Franz Kafka, Diari - 1910.

È tanta la gente che ti sciupa il pomeriggio o il mattino o la sera o insomma l'intero giorno, compresa la notte, perché voi sapete che, tecnicamente, il giorno comprende le ventiquattr'ore, delle quali le ore di luce sono chiamate dì, mentre le ore di buio appartengono alla notte. Fatta questa distinzione pleonastica, ma ragguardevole, desidero ritornare all'argomento principe del post: che cosa nuoce alla nostra educazione? Dico nostra per solidarietà nei confronti di Roberta, condannata a due mesi di condizionale perché nel 2014 ha scritto un tesi di laurea sui No Tav usando il «noi partecipativo».

Il plurale maiestatis lo possono usare soltanto i politici, gli allenatori di calcio e il Mago Otelma.

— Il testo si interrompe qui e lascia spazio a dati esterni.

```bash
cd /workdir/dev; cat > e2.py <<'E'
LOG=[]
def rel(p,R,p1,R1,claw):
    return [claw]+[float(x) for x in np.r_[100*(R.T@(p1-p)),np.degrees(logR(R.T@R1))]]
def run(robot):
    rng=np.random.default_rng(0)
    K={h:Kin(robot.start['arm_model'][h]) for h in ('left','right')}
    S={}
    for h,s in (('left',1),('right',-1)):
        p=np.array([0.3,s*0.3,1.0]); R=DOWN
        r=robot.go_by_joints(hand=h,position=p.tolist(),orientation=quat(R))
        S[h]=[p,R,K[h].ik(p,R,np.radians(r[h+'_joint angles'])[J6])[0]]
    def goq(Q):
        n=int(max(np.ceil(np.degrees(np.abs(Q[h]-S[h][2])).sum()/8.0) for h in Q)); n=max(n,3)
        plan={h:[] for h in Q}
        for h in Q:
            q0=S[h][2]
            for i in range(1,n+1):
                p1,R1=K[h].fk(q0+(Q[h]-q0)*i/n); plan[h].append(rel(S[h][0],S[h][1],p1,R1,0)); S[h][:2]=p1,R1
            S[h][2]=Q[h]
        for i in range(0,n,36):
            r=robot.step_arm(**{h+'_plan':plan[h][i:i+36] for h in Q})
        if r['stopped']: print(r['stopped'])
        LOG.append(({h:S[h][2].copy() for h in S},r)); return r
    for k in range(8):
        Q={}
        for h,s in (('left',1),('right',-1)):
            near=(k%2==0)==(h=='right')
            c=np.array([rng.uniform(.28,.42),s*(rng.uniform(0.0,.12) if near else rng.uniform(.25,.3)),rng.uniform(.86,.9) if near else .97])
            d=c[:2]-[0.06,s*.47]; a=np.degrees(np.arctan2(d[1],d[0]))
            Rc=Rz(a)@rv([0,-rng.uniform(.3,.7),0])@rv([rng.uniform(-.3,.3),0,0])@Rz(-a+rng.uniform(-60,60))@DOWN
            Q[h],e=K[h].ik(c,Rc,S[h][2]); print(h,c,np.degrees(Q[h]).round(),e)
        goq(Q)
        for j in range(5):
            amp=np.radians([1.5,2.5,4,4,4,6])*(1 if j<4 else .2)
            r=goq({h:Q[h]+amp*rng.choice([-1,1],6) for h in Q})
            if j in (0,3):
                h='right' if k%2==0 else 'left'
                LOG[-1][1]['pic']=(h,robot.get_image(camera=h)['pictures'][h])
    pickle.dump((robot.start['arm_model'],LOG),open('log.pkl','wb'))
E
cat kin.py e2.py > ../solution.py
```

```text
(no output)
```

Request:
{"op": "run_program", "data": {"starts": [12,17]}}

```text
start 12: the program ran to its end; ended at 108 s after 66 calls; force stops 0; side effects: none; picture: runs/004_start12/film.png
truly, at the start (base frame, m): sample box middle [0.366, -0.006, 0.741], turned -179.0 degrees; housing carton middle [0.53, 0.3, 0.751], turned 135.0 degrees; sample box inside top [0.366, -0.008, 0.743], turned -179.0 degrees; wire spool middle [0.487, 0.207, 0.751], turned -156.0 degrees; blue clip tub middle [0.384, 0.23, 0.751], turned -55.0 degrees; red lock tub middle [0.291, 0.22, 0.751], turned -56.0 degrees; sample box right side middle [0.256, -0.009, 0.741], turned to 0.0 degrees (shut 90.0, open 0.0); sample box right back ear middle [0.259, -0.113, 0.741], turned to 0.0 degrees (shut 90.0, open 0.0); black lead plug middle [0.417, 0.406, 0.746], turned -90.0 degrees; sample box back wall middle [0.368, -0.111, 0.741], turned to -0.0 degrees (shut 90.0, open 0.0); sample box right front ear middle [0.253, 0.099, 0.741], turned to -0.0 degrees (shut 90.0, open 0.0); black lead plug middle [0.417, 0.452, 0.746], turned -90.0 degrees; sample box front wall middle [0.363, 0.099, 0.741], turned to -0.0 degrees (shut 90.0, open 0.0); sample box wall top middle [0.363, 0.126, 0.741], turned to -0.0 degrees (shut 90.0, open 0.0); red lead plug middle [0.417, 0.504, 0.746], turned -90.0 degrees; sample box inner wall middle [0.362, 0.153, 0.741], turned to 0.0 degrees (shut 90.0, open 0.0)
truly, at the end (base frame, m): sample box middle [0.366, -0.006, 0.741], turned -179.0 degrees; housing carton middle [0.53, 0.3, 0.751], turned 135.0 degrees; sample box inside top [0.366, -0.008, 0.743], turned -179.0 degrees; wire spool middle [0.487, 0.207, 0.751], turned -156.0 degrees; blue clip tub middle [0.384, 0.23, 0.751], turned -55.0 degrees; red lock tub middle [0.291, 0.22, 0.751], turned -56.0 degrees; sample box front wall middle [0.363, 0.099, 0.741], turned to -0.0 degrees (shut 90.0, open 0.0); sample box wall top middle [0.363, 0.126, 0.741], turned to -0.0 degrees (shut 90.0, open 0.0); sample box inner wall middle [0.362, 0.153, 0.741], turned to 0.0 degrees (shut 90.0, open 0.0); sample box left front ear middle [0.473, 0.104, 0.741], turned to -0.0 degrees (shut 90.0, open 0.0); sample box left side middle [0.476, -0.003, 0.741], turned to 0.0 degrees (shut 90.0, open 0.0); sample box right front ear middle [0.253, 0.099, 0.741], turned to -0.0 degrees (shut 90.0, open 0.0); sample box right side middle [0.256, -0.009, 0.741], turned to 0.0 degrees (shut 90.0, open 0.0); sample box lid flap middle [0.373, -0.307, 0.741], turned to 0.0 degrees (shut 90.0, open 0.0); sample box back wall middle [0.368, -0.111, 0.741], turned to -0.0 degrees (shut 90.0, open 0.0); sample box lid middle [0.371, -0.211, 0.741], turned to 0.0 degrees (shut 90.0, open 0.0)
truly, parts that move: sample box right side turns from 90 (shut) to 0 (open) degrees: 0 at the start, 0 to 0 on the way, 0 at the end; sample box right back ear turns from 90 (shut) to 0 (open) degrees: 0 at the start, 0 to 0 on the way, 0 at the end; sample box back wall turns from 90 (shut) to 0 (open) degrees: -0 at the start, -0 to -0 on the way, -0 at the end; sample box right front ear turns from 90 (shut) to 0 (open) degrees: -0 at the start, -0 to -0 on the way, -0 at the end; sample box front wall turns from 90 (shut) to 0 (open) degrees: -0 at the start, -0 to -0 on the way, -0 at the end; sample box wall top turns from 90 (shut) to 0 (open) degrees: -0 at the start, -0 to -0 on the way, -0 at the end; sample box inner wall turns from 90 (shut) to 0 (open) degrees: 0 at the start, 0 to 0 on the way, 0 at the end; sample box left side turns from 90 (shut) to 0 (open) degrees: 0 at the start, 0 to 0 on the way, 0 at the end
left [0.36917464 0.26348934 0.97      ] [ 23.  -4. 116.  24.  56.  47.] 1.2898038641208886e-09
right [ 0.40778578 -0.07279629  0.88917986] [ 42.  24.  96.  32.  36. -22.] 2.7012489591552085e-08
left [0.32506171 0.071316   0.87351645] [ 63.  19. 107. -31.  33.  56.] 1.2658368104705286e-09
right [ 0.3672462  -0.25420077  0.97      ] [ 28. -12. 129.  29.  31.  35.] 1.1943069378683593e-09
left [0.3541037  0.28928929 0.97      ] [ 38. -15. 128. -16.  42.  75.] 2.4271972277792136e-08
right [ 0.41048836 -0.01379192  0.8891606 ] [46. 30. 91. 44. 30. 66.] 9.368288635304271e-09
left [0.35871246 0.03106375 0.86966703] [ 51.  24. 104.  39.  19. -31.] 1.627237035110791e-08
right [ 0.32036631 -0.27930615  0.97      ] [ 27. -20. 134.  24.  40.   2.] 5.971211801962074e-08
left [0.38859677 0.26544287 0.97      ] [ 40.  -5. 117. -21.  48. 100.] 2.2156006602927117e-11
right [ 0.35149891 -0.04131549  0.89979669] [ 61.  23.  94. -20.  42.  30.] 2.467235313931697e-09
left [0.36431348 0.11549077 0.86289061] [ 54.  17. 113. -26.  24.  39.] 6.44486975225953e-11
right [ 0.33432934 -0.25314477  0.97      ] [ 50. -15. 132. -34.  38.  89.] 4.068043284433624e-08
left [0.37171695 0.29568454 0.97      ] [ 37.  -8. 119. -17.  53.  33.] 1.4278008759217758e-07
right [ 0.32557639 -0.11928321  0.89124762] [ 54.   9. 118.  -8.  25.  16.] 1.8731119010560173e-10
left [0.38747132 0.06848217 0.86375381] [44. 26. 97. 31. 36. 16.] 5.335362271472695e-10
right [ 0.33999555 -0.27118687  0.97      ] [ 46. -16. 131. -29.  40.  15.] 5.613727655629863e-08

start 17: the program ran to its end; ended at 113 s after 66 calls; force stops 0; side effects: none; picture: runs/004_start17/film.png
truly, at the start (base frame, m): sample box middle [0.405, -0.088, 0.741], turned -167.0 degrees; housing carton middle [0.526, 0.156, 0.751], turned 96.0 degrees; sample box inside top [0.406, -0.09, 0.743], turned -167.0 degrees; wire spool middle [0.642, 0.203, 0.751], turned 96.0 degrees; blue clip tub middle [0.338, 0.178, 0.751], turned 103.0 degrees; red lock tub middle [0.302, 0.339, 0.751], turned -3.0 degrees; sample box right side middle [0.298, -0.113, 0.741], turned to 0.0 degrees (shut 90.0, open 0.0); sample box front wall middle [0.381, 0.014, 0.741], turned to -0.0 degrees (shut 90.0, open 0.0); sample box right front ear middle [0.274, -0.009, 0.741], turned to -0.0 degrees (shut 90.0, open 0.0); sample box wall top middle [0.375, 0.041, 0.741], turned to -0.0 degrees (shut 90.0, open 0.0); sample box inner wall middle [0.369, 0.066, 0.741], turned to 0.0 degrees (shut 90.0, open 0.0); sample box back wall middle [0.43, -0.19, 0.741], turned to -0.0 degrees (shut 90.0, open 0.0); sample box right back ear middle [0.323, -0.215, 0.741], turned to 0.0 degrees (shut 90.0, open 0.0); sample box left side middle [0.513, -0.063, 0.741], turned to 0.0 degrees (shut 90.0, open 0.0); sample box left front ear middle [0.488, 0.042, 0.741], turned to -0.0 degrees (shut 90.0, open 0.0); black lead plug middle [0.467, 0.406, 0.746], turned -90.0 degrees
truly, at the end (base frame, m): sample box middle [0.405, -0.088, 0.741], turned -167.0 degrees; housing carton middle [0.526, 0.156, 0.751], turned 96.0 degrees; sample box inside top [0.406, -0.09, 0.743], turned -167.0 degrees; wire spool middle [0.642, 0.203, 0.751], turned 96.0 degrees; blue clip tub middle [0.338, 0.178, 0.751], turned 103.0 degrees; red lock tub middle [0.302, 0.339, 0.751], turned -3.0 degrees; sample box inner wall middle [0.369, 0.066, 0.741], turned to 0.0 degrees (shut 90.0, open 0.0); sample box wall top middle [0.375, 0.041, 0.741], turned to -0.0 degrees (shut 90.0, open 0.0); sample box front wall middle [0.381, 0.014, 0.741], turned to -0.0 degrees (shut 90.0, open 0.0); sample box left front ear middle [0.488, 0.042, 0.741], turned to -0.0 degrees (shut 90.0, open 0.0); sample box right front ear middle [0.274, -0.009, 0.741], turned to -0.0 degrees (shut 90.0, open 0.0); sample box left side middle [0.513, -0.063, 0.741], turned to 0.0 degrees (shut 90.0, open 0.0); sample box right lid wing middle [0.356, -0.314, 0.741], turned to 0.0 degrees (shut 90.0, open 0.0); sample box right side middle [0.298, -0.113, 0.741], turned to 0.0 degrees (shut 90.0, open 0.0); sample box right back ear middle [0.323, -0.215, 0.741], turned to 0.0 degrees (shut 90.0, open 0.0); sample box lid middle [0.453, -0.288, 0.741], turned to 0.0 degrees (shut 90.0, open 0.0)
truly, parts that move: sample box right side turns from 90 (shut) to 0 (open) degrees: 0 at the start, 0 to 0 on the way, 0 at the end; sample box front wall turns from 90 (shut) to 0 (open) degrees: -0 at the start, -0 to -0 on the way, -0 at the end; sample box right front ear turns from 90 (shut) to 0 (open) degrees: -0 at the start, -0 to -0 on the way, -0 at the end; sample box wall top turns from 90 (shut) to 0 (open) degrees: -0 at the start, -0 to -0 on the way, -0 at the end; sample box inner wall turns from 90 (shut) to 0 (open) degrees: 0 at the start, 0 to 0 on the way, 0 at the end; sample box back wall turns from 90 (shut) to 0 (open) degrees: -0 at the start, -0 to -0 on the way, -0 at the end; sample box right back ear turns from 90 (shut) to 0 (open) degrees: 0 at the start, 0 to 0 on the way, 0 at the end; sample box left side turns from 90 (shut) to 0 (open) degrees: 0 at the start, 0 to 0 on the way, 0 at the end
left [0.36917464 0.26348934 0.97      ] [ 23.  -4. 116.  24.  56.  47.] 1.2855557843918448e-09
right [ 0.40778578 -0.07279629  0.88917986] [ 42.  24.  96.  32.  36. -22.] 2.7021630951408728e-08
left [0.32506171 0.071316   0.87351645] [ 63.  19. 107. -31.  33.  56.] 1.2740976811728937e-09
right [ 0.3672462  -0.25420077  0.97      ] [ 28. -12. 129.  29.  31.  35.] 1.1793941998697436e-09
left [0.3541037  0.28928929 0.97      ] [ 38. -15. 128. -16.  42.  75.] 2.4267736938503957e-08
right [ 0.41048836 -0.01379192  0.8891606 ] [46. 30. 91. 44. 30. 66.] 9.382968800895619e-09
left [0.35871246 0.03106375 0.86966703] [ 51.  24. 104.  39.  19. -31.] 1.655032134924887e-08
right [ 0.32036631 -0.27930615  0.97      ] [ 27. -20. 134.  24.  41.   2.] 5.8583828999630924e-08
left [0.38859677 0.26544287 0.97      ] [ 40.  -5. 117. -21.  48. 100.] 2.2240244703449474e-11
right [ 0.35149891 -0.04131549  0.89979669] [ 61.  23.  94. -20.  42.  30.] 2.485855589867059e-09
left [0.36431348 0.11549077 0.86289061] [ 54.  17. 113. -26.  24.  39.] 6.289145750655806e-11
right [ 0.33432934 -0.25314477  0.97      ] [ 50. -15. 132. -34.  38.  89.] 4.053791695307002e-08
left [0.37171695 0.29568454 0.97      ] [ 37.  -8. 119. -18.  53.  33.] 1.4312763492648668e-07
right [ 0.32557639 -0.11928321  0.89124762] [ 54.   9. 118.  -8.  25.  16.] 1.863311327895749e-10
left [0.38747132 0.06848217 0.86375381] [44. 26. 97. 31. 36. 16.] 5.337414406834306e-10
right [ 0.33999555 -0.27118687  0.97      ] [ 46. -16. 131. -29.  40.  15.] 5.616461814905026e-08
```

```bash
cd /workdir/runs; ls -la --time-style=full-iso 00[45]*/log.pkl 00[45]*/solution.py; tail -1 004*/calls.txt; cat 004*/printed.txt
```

Ecco il punto: oggi ho avuto un incontro educativo che mi ha nociuto molto, due euro per la precisione. È andata così: percorso un sottopasso dove ho indifferenziato il buonomo di colore che ha in programma di prendere la pensione lì seduto a vendere le solite chincaglierie di ambulante, e prima di affrontare la rampa di scale che mi avrebbe condotto dove dovevo condurmi, ho incontrato una signora di mezza età, dai tratti gitani ma dall'accento di Alberobello, alta un metro e un cazzo[*] po’ come Brunetta (per ascoltare quello che aveva da dirmi ho dovuto chinarmi come coi bambini), capelli neri raccolti malamente e occhi azzurri, che mi ha chiesto a bruciapelo se potevo aiutarla perché tiene famiglia da sfamare (e io, per l'appunto, stavo mangiando un panino). 
«Ormai l'ho addentato», ho bofonchiato col boccone in bocca, cercando in tasca, allo stesso tempo, se avevo qualche spicciolo. Sì, l'avevo: due euro.
«Però, sono due euro, non vorrei essere spilorcio, ha mica il resto?».
La signora ha fatto finta di non capire, s'è presa la moneta, l'ha messa in borsa, estraendo al contempo un piccolo sassolino rosso che mi ha messo in mano.
«Ecco per te questo corallo portafortuna, perché te sei una persona buona, di buon cuore, si vede dagli occhi che sei di buon cuore, ma intorno purtroppo hai persone cattive, invidiose di quello che hai, di quello che fai, di quello che sei, persone che ti vogliono male e con questo corallo vedrai che non avrai niente da temere da queste persone che approfittano della tua bontà».
«Veramente io non sono buono: è che mi disegnano così».
«No tu sei buono, vedrai, questo corallo ti aiuterà se lo porterai sempre con te».
«E dove lo dovrei mettere?»
«Nel portafogli. E darmi altre cinque euro perché tu sei una persona buona e io tengo una famiglia a casa che ha fame».
«Te l'avevo detto che non sono buono. Tieni questo corallo.»
E me ne sono andato, con due euro in meno e un po’ di educazione nociva in più.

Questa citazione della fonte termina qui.